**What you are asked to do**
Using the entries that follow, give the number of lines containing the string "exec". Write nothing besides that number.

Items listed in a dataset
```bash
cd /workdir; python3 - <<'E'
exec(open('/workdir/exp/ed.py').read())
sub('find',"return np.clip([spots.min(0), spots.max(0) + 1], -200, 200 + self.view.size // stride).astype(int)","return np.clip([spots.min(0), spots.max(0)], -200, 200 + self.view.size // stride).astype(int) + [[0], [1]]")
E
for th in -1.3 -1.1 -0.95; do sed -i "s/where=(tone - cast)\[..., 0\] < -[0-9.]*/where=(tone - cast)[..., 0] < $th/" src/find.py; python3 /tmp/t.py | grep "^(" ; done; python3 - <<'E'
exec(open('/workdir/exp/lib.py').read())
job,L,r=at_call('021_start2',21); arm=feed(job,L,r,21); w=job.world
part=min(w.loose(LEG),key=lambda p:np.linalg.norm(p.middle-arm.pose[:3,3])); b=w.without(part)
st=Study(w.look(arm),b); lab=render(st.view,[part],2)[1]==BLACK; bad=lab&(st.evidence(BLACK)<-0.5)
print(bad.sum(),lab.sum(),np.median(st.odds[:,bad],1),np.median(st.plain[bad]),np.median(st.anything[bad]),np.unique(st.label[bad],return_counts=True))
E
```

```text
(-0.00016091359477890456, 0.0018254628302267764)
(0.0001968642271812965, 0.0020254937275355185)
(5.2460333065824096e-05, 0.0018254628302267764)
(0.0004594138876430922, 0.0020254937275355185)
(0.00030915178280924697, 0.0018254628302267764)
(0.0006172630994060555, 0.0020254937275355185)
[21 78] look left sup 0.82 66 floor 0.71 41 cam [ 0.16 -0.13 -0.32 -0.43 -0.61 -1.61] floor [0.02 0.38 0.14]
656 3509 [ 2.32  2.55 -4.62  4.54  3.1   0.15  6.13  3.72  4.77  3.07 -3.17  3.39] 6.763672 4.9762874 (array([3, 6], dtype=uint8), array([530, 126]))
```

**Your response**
2